This is the most authoritative human being on the planet with his hands on you telling you God just told him you’re going to be amazingly courageous and you’re going to suffer.
How could you not cry? I mean, it would just be so absolutely overwhelming. So I can’t prove it. I can’t prove that’s what verse 4 is talking about, but I’m sure not going to jump outside the text to say, “Whoa, I think they said goodbye one time.” Young man, against all your predilections, against all your weaknesses, against all your timidity, you’re going to speak for me unashamedly and courageously, and you will suffer.
Now, this is the point in the message where I prayed that God would begin, if He hasn’t already, to do that right now for you. Because I’m Paul and I’m old enough to be the father of most of you, and I just want this to happen real bad for you.
I don’t have my hands on you, but God does and is asking the Lord in the next minutes to do it. I’m enslaved. I’m a chicken over and over again, I wimp out what I should preach, in what I should say on the plane, on the bus, or in the classroom.
So there it is, that’s the main point of the text: Timothy, keep feeding the white-hot flame of God’s gift in your life, namely, the gift of unashamed courage to speak openly for Christ and to suffer well for the gospel.
Is it the point only of this paragraph or the whole book?
That’s the point of the whole paragraph unpacked, and that’s the first point of my outline. Number two, is that an isolated thought of paragraph number 1, or is it the burden of the book?
Now, my prayer here is that as I give you a litany of 14 restatements of this point, in this book, God will come down.

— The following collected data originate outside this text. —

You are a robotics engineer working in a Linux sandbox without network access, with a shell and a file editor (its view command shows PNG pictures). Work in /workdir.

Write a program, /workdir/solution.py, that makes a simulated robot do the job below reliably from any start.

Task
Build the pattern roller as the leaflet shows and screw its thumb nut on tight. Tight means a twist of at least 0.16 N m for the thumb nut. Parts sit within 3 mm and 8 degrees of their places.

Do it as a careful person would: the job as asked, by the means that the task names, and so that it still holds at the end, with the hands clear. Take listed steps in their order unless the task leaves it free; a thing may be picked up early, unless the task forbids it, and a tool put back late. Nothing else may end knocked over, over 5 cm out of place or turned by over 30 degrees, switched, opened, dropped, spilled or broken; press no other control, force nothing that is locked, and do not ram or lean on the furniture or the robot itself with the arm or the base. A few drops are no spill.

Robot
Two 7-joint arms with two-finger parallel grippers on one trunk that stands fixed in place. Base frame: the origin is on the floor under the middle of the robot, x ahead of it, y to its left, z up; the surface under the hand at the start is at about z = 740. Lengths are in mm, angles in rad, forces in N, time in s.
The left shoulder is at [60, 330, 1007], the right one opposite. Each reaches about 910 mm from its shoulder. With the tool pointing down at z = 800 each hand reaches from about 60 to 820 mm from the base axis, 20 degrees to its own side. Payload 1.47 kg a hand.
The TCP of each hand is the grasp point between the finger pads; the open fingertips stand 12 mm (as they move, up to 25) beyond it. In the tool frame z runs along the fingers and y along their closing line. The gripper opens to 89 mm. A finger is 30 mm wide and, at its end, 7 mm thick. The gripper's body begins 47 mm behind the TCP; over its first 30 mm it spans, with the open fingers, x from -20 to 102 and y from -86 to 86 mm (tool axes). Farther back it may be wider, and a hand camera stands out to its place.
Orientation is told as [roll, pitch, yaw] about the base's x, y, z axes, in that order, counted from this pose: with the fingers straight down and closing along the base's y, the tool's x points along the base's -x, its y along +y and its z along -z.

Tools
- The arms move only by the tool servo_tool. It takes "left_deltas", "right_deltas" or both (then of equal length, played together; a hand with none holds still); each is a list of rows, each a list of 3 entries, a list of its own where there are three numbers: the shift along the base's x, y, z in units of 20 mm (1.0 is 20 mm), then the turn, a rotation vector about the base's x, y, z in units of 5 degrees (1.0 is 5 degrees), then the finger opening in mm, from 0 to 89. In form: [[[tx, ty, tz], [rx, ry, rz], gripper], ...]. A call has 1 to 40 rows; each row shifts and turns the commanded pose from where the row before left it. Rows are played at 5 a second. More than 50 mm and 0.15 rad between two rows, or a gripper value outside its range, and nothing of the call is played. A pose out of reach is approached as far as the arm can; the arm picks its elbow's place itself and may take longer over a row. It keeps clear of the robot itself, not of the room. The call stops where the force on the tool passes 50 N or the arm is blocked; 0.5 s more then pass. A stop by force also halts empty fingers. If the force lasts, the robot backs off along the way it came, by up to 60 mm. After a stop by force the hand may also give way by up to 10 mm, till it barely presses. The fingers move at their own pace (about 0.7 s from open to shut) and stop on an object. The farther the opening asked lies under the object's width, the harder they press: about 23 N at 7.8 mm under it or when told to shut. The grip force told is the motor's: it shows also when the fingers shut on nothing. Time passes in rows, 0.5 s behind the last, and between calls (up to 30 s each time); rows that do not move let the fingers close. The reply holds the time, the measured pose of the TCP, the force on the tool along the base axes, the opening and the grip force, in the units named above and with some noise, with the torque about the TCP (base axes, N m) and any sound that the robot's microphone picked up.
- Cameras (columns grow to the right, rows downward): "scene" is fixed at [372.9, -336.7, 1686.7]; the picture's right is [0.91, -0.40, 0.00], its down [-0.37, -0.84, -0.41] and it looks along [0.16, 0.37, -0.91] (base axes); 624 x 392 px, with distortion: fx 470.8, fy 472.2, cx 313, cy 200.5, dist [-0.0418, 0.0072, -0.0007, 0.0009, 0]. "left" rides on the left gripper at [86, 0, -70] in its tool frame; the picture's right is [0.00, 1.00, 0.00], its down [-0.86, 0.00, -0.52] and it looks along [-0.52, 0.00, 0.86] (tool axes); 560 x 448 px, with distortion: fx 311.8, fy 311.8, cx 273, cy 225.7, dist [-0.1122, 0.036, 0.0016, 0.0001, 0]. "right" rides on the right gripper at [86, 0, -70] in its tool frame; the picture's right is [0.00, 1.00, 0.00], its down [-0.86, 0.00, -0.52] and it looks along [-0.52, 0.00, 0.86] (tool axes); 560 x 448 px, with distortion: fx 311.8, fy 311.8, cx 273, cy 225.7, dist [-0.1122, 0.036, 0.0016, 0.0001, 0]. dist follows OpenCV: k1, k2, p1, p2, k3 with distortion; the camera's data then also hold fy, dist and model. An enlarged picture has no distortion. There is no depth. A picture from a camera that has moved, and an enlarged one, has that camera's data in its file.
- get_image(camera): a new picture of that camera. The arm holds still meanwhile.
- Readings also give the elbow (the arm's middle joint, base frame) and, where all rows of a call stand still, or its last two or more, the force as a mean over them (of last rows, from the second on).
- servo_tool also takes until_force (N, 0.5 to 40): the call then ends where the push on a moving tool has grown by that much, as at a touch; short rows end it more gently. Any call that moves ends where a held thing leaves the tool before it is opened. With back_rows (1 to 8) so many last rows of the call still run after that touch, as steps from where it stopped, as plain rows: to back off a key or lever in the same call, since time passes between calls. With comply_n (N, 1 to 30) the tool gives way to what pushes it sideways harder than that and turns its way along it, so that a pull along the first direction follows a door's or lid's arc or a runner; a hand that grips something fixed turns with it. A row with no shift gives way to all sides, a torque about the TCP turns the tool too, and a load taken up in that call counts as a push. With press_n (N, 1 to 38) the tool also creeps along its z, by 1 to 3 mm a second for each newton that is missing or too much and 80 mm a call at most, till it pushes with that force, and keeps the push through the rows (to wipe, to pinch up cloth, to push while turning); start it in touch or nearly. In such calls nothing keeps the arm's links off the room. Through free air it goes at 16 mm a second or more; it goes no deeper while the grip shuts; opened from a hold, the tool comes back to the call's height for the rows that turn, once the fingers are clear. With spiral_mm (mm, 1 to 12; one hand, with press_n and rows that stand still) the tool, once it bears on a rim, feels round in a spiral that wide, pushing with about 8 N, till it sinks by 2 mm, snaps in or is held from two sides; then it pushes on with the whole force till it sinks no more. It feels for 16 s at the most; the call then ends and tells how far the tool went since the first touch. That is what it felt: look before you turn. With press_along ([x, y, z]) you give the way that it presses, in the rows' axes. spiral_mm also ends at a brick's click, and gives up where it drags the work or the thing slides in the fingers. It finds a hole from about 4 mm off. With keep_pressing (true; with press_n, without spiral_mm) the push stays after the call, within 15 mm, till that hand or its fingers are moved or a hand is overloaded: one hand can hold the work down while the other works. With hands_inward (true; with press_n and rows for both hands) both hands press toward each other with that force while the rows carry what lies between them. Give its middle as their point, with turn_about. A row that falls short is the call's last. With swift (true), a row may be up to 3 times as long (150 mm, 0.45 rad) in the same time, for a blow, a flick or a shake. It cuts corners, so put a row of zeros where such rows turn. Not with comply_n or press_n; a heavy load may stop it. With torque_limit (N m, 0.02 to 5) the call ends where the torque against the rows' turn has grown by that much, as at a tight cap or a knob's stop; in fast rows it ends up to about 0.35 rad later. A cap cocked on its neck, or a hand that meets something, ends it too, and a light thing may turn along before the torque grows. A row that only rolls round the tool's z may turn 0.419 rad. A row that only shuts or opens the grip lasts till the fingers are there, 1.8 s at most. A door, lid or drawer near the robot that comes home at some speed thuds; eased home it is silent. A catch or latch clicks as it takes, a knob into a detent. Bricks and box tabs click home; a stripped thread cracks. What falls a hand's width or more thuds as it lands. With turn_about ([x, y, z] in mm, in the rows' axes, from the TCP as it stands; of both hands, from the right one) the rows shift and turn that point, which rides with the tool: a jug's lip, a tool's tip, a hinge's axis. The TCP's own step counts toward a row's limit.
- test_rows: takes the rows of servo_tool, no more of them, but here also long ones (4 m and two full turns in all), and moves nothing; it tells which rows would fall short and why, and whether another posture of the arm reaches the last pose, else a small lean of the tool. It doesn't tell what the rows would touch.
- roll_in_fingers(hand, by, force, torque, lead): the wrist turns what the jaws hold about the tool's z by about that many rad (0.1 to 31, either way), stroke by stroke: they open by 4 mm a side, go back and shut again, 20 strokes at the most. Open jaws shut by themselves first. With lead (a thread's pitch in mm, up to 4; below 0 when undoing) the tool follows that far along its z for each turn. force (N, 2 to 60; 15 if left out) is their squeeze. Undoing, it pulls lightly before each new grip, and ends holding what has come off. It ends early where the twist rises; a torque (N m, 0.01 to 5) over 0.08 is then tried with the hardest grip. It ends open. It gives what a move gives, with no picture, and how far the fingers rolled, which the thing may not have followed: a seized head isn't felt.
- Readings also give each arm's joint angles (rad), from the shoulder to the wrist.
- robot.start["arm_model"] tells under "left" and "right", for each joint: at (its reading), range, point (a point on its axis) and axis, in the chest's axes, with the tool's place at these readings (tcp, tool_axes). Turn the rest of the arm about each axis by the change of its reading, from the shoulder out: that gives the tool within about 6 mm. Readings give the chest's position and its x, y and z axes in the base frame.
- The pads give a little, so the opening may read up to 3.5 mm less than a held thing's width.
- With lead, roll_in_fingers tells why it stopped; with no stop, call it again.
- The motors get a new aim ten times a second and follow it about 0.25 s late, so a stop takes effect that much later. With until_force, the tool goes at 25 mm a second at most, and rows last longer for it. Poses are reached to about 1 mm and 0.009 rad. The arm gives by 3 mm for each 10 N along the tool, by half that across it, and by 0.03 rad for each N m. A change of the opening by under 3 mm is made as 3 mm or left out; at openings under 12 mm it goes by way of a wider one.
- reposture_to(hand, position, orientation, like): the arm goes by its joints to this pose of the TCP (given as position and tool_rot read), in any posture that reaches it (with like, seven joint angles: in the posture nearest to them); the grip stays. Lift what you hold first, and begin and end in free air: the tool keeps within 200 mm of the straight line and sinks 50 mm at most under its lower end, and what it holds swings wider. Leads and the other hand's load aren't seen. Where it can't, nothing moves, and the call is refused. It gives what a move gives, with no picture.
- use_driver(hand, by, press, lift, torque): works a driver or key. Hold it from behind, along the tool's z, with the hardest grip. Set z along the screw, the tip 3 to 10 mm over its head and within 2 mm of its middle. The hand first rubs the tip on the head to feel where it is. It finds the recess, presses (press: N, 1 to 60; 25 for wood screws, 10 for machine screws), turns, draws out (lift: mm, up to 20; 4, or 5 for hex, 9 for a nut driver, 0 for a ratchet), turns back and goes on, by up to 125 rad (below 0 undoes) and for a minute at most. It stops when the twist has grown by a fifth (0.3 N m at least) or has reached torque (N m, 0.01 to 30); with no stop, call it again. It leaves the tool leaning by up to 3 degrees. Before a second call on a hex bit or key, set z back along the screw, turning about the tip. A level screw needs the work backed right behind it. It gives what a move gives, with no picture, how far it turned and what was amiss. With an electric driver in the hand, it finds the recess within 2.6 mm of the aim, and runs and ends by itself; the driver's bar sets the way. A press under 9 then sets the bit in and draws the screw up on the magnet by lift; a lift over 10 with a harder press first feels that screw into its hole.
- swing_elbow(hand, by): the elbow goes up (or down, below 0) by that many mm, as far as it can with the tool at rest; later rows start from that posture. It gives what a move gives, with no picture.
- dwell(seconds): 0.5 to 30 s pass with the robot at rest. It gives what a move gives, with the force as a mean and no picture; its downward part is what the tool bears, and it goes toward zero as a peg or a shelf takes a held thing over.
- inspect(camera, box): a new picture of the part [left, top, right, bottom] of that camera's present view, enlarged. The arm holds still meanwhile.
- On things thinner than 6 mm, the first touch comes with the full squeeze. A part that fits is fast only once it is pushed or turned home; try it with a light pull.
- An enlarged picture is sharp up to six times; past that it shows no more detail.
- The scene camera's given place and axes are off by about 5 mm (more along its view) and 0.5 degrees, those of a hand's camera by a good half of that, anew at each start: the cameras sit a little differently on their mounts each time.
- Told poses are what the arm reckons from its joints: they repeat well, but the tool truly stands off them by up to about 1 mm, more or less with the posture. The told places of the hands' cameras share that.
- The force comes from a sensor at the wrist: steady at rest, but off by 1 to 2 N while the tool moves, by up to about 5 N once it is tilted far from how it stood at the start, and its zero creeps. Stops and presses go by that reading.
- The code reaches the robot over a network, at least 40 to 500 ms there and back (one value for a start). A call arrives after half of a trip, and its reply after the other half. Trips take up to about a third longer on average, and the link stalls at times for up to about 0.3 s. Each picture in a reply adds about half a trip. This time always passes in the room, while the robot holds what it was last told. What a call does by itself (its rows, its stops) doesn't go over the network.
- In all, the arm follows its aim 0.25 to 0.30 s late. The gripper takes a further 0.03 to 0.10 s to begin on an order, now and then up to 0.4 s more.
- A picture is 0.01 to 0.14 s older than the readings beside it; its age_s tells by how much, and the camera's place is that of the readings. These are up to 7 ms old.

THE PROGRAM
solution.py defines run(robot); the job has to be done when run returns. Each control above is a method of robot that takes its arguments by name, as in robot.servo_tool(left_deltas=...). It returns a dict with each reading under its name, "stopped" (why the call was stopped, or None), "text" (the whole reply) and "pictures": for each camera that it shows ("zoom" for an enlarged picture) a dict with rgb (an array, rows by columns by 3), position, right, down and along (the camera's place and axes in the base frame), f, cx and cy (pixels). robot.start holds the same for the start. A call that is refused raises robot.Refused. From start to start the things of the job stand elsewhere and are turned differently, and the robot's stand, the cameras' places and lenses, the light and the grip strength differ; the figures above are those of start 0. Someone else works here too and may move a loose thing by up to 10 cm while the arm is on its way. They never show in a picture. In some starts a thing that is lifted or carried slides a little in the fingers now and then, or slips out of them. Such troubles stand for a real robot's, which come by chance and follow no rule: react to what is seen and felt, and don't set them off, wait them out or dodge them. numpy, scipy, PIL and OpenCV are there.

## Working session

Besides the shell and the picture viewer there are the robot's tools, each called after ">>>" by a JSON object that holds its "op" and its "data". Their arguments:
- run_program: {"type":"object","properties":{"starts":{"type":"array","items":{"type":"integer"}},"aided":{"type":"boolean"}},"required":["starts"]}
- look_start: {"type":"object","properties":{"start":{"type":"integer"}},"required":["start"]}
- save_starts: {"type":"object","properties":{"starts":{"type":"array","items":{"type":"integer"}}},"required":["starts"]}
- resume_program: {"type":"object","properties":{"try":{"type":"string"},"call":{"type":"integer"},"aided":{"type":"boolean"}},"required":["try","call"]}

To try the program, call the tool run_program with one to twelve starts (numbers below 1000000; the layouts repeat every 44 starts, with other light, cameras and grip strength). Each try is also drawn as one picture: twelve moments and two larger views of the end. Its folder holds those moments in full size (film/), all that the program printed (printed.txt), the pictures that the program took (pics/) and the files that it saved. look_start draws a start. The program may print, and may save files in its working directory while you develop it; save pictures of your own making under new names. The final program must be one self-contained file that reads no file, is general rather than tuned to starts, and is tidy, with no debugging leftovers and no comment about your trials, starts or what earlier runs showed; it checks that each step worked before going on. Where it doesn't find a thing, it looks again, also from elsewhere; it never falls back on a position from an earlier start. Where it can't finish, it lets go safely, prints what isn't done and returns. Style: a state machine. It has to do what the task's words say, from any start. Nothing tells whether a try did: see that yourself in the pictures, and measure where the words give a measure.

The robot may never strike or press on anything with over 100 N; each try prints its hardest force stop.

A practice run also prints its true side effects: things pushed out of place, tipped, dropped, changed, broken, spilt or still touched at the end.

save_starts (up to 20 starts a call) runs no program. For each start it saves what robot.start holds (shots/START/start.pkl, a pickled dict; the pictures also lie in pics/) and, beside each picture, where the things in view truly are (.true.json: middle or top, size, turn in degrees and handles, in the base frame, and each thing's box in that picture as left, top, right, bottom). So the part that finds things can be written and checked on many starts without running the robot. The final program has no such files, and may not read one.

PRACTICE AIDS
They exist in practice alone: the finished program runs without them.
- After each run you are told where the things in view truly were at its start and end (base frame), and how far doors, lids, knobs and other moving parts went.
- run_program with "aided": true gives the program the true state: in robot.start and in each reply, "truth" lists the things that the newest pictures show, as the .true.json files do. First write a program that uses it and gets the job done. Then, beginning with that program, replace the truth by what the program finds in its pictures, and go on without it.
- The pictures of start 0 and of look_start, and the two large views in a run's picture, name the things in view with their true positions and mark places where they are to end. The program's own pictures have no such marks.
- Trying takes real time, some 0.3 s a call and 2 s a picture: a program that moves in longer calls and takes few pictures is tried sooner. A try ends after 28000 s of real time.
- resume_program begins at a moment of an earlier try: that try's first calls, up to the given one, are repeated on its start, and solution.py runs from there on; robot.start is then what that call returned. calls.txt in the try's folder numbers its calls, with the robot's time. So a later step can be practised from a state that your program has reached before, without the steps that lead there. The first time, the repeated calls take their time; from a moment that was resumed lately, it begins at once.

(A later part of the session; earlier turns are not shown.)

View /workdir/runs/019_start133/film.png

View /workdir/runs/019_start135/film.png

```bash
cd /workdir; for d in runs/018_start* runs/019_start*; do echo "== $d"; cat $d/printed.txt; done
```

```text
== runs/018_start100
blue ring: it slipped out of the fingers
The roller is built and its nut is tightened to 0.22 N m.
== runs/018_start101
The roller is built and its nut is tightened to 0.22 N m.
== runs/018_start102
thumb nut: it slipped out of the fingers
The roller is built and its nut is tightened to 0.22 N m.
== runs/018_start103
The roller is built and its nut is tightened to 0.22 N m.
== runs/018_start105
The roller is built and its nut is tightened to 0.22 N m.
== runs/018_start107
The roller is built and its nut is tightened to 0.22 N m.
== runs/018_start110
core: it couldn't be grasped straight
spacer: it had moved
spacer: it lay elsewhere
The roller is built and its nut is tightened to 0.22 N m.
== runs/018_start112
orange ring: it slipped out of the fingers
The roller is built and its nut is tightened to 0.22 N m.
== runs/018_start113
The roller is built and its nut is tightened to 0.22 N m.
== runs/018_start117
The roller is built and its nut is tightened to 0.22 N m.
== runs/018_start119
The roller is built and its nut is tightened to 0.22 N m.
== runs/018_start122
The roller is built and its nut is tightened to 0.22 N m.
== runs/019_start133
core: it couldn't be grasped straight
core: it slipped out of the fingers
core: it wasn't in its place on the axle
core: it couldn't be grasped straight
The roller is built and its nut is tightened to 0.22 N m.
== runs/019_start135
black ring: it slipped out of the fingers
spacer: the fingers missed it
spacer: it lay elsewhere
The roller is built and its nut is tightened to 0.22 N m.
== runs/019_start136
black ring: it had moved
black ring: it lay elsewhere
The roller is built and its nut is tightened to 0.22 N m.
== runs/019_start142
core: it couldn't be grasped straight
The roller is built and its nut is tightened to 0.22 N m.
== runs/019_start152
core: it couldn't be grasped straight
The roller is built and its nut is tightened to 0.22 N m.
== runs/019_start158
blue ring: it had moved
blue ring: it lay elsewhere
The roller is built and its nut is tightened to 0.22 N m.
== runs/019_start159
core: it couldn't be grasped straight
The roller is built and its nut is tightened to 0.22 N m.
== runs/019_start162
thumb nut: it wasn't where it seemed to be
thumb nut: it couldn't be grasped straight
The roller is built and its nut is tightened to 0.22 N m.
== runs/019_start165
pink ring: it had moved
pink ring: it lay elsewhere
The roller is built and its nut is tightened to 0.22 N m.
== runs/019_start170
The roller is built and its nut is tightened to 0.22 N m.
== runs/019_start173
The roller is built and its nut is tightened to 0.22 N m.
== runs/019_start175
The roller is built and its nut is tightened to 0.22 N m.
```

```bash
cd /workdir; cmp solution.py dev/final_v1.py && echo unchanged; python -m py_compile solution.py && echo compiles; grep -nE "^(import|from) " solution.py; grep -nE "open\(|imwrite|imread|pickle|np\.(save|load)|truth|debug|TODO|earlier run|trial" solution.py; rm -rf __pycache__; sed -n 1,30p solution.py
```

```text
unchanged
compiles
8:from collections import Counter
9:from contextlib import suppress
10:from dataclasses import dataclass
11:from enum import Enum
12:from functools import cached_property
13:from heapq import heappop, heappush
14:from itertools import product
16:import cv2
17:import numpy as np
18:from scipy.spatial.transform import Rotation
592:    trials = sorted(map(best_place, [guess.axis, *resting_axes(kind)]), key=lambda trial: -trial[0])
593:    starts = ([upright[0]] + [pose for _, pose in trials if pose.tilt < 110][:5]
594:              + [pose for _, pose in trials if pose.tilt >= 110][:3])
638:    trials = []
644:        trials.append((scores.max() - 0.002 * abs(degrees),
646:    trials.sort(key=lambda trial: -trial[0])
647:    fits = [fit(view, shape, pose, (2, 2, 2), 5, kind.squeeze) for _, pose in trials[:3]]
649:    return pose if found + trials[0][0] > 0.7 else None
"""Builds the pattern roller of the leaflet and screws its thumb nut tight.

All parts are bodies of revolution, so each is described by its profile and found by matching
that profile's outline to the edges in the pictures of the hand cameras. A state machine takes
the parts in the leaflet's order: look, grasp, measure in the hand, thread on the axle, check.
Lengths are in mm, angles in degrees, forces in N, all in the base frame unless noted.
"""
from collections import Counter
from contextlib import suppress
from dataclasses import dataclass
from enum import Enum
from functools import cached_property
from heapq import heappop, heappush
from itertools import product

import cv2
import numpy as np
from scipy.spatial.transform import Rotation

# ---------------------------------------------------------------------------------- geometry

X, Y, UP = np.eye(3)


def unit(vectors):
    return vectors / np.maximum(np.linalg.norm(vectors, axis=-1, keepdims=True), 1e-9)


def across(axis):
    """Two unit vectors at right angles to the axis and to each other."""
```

I’m just going to read them, bullet them, and they come from me like hammer blows on a nail on a cross.
- 2 Timothy 1:16, “Onesiphorus was not ashamed of my chains.”
- 2 Timothy 2:3, “Share in suffering as a good soldier of Christ.”
- 2 Timothy 2:9, “I am suffering for the gospel bound with chains like a criminal.”
- 2 Timothy 2:10, “I endure everything for the sake of the elect.”
- 2 Timothy 2:12, “If we endure, we will reign with Him.”
- 2 Timothy 2:15, “Do your best to present yourself a worker who does not need to be ashamed.”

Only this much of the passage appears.